Recent Insights Into Electronic Performance, Magnetism and Exchange Splittings in the Cr-substituted CaO

Abstract

The first-principles computations of density functional theory are employed to characterize the structural properties, electronic structures, and ferromagnetism induced by Cr impurities in Ca1-xCrxO compounds at concentrations x = 0. 25, 0.5, and 0.75. The dynamic stability is performed by the phonon spectra calculations. The structural parameters are computed by using Wu-Cohen generalized gradient approximation, while the electronic and magnetic properties are determined by the accurate Tran–Blaha-modified Becke–Johnson exchange potential.
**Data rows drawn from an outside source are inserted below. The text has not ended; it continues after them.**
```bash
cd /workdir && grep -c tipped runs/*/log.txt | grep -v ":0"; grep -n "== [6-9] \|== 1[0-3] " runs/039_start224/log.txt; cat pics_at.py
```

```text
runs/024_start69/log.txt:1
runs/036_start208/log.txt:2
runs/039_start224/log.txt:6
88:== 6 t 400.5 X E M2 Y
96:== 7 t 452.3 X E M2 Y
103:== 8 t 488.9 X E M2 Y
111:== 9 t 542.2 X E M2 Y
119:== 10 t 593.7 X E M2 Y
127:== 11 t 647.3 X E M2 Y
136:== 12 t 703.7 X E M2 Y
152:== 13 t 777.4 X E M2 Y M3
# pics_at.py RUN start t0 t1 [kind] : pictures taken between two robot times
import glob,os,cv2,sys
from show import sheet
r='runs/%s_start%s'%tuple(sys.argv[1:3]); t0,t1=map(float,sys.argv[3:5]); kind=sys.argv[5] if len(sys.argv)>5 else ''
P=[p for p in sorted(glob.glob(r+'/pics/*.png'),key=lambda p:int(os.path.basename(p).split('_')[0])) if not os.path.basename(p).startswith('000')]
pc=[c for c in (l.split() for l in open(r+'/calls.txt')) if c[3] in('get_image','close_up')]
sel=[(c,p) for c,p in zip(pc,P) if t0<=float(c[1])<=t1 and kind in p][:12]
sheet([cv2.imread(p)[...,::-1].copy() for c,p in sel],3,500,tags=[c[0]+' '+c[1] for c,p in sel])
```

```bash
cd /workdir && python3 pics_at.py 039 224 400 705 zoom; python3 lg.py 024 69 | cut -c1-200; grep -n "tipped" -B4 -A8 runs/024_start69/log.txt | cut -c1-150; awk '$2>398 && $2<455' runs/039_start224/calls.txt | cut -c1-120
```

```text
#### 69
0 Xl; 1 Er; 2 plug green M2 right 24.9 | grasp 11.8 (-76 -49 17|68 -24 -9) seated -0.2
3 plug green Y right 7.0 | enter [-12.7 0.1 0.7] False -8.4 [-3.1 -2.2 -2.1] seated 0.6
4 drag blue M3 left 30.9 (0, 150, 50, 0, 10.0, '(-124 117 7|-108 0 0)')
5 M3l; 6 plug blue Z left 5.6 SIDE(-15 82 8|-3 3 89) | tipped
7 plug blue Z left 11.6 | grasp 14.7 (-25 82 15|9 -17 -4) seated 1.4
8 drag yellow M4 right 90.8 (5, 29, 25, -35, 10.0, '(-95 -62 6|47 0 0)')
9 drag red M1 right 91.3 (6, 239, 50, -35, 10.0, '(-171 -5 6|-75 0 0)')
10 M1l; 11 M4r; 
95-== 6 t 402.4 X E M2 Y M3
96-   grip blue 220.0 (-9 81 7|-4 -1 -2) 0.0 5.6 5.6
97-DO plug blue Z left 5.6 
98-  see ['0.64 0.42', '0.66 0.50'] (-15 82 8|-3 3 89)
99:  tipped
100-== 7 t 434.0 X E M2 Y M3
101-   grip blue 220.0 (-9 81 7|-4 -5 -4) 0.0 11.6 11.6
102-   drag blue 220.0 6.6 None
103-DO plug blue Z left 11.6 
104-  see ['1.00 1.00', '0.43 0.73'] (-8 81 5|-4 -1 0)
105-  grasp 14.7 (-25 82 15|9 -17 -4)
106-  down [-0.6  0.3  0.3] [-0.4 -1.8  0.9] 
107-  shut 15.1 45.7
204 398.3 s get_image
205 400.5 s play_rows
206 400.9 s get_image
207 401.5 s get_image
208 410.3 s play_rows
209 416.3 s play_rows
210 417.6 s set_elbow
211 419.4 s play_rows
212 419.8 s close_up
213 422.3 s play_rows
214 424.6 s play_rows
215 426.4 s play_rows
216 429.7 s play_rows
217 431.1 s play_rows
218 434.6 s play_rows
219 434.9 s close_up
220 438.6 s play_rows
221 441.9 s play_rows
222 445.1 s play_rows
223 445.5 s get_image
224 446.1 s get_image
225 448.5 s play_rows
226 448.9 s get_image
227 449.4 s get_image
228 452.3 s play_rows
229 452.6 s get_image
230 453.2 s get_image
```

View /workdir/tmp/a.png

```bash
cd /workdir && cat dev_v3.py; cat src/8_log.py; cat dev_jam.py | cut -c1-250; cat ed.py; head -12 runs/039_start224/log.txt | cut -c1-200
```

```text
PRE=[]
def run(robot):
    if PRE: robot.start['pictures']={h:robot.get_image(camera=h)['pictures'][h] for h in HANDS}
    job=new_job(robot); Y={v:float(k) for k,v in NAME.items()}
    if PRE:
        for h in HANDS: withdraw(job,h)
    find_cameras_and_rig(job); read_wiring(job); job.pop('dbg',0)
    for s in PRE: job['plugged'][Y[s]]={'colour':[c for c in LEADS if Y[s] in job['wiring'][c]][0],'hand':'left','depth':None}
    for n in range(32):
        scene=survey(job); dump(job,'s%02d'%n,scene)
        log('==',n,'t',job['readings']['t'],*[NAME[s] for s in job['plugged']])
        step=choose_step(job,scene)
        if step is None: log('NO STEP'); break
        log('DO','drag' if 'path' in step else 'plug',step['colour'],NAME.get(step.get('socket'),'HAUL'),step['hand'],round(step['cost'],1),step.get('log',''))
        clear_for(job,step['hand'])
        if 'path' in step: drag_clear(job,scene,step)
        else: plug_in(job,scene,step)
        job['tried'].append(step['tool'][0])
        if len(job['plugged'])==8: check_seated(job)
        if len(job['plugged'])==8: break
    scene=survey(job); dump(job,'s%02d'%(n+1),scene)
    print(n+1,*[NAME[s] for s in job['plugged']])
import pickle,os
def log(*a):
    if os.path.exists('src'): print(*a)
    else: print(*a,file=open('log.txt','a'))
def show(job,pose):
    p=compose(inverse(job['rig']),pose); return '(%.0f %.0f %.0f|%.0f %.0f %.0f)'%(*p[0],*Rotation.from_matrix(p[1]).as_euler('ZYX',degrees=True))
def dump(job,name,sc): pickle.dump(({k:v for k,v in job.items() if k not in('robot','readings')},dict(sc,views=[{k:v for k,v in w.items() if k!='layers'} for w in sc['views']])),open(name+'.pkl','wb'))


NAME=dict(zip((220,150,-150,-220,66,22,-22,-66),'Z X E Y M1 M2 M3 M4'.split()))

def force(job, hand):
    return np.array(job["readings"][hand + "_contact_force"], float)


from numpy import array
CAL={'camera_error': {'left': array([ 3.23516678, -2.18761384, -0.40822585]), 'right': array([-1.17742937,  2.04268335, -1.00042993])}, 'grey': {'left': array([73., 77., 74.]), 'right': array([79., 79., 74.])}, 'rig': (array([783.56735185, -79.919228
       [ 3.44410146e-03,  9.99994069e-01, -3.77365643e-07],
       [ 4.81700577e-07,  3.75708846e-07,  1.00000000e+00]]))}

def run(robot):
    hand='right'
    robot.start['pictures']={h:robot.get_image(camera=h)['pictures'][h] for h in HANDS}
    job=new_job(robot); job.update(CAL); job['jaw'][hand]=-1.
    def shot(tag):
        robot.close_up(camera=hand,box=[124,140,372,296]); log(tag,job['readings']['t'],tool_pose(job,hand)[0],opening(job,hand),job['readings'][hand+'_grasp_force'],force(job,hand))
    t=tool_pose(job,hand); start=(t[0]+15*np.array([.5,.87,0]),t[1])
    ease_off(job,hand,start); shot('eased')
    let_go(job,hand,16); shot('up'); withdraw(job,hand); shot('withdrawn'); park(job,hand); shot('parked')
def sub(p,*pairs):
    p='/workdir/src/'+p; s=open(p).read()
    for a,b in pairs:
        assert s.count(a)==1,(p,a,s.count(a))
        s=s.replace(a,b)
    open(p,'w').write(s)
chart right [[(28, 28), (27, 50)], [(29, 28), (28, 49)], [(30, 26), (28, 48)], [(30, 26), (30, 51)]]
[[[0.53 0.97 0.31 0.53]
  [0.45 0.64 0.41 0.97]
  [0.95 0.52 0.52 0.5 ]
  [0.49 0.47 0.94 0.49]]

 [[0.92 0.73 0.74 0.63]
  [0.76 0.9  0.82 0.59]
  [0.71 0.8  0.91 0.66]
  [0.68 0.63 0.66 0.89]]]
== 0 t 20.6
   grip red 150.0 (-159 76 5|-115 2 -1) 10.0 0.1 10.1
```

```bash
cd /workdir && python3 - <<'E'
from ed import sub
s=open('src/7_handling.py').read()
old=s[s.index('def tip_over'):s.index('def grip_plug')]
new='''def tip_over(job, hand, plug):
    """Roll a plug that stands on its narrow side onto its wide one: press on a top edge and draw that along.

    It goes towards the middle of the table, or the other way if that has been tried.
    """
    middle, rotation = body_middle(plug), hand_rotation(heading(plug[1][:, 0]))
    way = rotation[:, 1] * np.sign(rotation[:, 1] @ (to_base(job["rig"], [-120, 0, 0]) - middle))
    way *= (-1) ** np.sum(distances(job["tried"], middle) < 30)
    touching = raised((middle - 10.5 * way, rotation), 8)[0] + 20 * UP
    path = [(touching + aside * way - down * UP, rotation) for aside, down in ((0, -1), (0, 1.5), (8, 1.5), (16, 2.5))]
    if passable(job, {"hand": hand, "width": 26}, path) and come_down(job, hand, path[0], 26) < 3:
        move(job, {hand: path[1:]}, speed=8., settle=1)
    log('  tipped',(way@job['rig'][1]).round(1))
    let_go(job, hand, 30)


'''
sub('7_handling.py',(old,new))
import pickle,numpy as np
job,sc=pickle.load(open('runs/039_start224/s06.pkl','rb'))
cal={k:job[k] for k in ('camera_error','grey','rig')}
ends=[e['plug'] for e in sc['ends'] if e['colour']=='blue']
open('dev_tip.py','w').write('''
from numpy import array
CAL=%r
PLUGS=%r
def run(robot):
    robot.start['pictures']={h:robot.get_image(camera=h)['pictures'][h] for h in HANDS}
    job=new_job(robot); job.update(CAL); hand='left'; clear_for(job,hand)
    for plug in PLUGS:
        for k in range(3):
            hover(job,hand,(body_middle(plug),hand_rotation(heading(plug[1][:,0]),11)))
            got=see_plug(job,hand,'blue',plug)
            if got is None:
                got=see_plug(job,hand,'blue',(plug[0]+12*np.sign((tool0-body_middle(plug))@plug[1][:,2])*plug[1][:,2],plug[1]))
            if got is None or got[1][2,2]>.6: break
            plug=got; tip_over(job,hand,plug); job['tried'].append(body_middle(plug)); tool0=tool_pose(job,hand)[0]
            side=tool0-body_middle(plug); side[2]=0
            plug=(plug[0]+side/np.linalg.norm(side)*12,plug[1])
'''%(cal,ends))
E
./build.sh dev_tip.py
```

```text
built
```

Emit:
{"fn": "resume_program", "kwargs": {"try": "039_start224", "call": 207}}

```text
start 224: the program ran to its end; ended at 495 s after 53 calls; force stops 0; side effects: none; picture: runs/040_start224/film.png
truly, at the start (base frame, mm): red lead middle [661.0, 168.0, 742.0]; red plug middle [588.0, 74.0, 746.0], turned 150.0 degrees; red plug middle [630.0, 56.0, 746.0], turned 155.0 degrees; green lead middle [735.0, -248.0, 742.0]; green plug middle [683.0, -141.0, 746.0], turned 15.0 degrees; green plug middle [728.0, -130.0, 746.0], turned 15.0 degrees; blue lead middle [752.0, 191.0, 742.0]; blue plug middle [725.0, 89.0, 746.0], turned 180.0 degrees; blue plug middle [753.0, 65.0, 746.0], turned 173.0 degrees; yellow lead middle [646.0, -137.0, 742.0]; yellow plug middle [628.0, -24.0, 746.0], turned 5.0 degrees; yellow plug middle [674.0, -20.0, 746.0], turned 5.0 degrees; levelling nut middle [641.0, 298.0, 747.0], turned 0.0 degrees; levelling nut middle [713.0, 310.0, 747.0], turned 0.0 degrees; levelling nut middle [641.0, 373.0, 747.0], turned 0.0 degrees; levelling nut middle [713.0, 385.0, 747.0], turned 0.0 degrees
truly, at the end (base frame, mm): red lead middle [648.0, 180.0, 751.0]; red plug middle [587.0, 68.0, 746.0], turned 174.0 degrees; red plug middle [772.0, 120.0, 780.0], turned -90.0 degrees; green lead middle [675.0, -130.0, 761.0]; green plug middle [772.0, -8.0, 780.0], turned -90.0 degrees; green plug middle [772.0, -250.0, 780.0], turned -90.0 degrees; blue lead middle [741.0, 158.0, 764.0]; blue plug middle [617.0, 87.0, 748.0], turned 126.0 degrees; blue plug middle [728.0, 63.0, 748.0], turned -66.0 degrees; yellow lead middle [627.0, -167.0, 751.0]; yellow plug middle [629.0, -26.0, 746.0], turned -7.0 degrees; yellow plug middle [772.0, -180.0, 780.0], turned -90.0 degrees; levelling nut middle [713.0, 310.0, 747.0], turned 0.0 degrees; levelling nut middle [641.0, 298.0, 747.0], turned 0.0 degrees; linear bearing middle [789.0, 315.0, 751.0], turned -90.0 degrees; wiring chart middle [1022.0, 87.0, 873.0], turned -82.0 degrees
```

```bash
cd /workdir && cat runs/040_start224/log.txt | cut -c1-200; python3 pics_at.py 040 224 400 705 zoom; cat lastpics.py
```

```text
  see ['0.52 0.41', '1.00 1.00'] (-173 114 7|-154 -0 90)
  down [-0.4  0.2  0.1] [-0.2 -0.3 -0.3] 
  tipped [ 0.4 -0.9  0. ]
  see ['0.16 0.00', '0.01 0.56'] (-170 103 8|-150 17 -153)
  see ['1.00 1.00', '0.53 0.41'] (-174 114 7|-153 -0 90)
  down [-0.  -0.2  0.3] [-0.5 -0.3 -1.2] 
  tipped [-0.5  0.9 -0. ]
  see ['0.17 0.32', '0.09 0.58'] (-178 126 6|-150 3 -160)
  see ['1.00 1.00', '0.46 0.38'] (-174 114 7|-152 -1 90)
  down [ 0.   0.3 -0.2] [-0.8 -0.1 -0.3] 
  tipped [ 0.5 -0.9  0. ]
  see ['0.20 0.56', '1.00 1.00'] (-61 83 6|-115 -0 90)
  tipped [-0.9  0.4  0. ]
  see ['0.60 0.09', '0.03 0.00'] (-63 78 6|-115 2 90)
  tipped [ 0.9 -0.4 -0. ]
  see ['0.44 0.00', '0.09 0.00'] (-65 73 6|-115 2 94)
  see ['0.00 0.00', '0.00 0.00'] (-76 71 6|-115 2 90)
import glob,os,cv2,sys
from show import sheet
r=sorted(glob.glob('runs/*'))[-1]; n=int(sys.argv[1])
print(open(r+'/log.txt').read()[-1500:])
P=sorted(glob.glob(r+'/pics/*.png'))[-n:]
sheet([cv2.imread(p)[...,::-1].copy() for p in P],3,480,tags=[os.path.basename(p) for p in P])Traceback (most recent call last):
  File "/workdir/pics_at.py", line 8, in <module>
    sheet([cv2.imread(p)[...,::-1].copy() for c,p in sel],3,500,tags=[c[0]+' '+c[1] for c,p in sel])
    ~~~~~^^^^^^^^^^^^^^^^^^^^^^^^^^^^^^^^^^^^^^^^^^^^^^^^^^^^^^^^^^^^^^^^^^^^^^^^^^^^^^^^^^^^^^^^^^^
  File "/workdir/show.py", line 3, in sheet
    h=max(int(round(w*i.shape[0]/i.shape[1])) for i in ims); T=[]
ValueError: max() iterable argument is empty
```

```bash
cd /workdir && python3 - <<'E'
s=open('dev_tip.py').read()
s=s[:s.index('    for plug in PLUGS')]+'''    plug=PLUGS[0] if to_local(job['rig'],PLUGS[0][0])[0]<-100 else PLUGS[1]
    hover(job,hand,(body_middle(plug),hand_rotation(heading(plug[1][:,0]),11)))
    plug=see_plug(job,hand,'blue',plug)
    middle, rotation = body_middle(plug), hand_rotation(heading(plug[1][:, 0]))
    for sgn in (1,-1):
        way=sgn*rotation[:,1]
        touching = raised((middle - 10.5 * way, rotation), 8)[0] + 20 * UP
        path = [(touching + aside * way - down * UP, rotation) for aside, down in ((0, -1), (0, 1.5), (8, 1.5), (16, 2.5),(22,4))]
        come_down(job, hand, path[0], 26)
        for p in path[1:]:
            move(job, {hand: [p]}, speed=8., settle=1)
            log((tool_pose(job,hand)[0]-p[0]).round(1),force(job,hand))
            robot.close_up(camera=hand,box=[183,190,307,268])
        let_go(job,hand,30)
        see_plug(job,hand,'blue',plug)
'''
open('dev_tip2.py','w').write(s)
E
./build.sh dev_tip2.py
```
The crystal field, direct and indirect exchange splittings were investigated to determine the origin and stability of ferromagnetic state configuration. The Ca1-xCrxO systems have right half-metallicities, which are verified by the spin polarization of 100% and the integer values of total magnetic moments. The Ca0.75Cr0.25O, Ca0.5Cr0.5O, and Ca0.25Cr0.75O are half-metallic ferromagnetic with flip-gaps of 1.495, 0.888, and 0.218 eV, respectively. Therefore, the Ca1-xCrxO materials are suitable candidates for possible applications of spin-injection in future semiconductors spintronics.